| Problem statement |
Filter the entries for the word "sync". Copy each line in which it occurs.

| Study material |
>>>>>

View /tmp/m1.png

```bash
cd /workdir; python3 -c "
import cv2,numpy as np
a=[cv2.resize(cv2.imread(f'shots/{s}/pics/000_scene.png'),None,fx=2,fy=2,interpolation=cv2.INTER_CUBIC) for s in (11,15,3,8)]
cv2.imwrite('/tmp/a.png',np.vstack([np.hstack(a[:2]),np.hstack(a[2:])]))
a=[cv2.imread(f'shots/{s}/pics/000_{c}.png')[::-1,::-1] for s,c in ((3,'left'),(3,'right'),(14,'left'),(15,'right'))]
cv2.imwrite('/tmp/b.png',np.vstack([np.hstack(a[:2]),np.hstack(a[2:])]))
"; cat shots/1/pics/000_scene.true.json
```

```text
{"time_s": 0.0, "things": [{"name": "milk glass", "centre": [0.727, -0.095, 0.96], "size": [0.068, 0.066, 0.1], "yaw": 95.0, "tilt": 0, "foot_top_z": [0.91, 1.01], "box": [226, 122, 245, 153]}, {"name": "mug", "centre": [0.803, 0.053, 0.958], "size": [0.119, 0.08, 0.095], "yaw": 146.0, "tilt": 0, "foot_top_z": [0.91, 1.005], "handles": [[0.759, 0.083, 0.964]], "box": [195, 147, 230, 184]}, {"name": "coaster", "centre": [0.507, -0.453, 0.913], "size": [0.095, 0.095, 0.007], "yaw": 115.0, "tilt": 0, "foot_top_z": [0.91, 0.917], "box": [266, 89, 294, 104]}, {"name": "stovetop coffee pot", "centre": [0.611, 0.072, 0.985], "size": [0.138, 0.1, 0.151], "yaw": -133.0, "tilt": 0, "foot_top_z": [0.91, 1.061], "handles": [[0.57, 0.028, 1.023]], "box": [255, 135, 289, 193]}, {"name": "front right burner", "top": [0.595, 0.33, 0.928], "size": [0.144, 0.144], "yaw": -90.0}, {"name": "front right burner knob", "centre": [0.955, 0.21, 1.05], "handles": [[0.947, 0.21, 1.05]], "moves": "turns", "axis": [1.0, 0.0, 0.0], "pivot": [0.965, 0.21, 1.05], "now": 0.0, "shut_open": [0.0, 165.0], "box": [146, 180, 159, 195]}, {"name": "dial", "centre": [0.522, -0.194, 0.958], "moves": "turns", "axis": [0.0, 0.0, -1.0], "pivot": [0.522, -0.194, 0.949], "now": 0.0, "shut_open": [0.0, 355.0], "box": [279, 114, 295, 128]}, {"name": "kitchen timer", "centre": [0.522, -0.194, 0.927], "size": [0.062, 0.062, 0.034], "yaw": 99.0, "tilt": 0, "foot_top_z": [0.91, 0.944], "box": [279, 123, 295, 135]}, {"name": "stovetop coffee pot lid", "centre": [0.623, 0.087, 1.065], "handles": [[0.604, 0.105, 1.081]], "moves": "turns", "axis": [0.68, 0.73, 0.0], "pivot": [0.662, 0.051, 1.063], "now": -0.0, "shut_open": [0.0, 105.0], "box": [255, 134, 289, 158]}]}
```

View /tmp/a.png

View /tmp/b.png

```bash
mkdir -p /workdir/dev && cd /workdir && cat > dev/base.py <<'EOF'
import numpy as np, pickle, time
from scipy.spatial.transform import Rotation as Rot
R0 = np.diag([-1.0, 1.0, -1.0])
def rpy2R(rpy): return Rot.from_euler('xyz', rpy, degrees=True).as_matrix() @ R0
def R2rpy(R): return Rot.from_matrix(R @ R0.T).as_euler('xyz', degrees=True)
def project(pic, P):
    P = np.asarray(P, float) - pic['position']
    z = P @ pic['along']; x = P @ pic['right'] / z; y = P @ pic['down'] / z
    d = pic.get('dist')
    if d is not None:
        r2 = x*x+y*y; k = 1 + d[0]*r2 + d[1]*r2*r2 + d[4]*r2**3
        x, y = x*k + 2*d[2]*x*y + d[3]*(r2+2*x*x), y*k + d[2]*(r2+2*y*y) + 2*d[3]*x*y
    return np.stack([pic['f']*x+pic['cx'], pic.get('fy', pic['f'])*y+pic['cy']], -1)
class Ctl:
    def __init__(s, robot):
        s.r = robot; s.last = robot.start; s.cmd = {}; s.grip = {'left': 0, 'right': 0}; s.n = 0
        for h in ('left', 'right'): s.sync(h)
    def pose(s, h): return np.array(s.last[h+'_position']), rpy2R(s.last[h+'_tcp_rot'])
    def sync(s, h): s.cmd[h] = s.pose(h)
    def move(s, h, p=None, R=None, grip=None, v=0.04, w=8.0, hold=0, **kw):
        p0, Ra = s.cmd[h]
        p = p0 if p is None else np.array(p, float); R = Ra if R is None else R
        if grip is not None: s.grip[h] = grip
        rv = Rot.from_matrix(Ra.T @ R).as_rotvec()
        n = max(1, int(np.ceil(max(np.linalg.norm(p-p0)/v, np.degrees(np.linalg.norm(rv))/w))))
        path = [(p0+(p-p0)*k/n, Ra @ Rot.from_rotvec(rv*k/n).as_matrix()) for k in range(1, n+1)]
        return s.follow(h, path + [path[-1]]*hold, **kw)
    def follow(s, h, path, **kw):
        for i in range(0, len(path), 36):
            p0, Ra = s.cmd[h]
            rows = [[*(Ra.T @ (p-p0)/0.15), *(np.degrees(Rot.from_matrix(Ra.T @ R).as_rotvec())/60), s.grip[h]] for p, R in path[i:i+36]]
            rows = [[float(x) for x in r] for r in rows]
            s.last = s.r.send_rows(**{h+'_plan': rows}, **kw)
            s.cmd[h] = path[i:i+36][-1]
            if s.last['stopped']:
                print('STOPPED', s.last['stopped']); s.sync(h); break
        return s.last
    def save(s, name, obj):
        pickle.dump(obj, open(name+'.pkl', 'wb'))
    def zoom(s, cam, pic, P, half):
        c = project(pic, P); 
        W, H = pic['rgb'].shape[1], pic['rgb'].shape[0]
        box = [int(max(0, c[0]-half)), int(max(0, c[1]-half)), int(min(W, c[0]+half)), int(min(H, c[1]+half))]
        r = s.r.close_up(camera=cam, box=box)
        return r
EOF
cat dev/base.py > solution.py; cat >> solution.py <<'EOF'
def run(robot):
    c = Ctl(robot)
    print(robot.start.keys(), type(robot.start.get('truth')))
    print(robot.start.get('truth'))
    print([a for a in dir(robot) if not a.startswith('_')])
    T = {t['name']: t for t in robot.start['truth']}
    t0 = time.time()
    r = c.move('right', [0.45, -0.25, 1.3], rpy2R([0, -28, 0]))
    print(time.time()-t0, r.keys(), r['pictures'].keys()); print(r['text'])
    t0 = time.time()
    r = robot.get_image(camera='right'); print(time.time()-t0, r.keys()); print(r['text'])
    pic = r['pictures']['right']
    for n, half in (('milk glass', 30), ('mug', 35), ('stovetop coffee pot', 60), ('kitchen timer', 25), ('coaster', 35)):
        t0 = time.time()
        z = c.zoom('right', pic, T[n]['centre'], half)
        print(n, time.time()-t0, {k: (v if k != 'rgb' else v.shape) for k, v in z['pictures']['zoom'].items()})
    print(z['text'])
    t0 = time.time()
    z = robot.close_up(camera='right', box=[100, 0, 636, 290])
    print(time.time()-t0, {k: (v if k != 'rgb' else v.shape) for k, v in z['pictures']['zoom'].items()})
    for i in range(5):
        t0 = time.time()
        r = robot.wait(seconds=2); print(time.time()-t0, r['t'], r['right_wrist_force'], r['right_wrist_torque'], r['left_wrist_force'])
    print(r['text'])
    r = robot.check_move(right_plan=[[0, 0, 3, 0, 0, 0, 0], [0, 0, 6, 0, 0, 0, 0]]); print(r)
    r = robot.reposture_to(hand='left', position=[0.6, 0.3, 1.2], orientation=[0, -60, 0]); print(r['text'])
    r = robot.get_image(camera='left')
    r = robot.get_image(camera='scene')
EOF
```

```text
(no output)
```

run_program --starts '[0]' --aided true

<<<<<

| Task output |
        for h in ('left', 'right'): s.sync(h)
    def sync(s, h): s.cmd[h] = s.pose(h)
                print('STOPPED', s.last['stopped']); s.sync(h); break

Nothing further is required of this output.